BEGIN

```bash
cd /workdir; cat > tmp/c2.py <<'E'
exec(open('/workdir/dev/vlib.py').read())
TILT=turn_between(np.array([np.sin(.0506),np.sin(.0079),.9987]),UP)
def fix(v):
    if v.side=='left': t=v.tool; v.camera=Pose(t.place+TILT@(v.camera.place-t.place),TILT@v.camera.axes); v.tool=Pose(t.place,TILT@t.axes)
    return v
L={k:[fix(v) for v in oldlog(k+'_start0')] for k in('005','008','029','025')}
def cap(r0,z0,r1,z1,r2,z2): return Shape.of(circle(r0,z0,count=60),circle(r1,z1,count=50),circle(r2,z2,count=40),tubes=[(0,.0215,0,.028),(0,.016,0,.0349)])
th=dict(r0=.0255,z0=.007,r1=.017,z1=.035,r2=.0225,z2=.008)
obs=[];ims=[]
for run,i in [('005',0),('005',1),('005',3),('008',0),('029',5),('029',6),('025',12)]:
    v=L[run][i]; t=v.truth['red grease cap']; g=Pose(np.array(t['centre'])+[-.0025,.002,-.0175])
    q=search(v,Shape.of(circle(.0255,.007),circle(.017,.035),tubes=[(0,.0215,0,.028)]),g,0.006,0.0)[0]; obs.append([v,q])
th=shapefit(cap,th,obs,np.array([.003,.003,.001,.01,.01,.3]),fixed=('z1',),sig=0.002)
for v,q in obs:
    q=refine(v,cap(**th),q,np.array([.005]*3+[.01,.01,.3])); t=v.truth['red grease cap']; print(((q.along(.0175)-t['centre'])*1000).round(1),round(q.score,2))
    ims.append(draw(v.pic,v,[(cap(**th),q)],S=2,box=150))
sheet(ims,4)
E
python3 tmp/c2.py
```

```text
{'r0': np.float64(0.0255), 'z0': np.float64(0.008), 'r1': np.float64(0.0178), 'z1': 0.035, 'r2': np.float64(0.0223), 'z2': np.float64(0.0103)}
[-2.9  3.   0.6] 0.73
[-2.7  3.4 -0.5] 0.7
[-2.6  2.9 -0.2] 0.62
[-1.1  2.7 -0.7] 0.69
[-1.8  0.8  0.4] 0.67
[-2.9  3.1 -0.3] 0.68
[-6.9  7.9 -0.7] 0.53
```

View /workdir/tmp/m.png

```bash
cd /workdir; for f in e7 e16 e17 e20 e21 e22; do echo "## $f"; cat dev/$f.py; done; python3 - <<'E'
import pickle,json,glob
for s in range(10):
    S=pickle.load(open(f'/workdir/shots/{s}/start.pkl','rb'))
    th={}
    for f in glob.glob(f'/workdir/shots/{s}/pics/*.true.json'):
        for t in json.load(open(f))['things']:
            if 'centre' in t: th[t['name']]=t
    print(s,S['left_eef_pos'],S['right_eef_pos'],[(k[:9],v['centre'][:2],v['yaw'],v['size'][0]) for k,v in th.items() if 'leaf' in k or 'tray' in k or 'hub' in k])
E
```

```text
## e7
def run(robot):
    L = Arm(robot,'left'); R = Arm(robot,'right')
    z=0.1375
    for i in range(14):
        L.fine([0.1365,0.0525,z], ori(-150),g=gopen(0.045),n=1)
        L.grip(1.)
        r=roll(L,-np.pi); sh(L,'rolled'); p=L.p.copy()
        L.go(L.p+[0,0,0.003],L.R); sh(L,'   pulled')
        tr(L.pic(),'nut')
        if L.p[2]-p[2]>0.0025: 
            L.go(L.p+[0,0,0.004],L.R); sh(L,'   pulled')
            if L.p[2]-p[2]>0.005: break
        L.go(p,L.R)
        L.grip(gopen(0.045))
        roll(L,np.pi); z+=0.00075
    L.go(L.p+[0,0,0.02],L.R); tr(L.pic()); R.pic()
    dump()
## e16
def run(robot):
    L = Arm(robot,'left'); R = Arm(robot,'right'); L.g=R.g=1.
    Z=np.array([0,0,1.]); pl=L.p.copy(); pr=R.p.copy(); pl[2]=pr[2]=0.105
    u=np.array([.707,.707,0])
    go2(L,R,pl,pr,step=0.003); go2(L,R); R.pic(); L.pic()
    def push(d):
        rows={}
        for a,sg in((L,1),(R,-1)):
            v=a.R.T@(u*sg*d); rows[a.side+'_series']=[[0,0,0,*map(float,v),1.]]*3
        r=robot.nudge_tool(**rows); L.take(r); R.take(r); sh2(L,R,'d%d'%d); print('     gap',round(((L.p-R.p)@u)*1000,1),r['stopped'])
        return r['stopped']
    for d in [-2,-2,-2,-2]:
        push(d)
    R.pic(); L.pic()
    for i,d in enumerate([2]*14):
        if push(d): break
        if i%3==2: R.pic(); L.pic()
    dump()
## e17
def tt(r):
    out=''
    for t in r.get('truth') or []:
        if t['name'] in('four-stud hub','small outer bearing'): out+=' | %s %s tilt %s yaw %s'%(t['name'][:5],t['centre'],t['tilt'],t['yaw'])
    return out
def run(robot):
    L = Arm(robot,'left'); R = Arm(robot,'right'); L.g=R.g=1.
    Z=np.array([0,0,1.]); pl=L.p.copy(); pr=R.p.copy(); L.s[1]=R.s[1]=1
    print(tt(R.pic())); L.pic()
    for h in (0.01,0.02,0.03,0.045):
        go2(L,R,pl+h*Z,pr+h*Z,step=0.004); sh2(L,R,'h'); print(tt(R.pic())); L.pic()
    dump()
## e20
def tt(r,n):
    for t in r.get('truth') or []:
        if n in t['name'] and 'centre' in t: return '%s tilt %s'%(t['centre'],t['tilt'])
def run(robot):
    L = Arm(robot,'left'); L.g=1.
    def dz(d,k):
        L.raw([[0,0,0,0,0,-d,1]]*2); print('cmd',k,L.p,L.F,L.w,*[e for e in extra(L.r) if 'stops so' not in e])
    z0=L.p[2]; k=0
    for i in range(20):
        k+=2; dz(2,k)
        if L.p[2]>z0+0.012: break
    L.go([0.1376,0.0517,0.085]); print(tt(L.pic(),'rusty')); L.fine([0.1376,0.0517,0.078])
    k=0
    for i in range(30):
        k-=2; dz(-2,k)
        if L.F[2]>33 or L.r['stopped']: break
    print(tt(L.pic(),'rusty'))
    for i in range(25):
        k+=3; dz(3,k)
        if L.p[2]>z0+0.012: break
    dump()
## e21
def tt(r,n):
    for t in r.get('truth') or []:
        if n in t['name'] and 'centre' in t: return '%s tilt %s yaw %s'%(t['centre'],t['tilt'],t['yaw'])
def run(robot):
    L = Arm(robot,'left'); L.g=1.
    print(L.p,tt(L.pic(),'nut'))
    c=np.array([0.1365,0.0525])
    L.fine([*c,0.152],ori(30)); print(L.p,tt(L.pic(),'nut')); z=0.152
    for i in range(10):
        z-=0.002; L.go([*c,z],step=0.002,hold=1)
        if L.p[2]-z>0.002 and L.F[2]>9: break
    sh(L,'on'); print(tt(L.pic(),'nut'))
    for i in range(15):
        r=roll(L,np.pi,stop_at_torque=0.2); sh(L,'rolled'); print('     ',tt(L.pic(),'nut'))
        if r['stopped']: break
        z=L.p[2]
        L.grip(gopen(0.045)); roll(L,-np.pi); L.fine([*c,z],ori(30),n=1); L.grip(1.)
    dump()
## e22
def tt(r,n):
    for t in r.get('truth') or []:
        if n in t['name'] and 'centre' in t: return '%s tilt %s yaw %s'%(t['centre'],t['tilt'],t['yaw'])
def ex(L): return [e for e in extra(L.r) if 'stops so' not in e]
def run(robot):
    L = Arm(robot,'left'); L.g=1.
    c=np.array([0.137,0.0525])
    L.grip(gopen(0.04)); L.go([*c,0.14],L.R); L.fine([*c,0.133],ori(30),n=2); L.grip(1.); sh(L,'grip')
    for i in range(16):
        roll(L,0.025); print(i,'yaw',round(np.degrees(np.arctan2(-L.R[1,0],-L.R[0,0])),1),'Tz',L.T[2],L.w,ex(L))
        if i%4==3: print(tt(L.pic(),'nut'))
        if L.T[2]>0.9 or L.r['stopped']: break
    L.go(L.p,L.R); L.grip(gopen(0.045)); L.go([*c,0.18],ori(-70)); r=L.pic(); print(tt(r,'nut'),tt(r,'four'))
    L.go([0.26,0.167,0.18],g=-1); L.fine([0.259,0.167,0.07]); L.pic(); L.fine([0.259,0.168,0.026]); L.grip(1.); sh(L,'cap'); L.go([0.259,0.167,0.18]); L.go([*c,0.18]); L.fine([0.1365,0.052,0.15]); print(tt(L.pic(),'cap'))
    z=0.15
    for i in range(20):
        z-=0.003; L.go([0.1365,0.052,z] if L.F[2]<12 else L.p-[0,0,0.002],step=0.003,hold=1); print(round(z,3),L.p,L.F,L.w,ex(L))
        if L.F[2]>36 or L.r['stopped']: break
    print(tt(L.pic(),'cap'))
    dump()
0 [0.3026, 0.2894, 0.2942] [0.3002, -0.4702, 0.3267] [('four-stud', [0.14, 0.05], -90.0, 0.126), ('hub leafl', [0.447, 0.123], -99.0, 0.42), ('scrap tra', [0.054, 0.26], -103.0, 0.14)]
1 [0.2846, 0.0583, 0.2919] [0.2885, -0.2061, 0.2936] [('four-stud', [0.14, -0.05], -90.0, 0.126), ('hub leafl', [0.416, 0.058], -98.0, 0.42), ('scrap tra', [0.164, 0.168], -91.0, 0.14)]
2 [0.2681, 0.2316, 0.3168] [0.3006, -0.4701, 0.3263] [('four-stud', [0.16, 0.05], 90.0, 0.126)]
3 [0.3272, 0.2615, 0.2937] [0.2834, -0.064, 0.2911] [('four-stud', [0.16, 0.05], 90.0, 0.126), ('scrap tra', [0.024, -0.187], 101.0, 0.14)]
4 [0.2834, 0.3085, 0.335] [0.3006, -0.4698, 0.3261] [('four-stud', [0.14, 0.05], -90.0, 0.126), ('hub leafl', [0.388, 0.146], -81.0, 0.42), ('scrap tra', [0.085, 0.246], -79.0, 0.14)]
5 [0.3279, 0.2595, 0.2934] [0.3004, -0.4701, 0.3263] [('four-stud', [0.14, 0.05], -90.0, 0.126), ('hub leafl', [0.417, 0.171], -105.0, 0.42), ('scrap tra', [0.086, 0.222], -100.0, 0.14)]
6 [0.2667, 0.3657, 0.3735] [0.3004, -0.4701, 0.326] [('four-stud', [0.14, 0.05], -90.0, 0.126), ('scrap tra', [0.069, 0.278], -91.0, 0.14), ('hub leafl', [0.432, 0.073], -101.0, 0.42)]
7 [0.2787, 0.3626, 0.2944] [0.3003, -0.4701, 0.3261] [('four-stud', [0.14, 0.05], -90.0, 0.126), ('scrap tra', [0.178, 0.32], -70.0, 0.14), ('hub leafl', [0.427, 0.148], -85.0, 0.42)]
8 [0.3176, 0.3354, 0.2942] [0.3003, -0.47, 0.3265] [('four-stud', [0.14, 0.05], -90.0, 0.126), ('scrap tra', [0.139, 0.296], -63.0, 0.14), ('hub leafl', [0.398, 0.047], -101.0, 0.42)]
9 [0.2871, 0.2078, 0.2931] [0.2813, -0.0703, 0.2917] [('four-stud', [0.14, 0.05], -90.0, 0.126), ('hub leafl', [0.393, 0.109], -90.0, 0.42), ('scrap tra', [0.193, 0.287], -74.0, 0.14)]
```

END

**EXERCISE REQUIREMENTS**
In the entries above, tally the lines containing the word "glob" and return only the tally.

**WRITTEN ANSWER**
2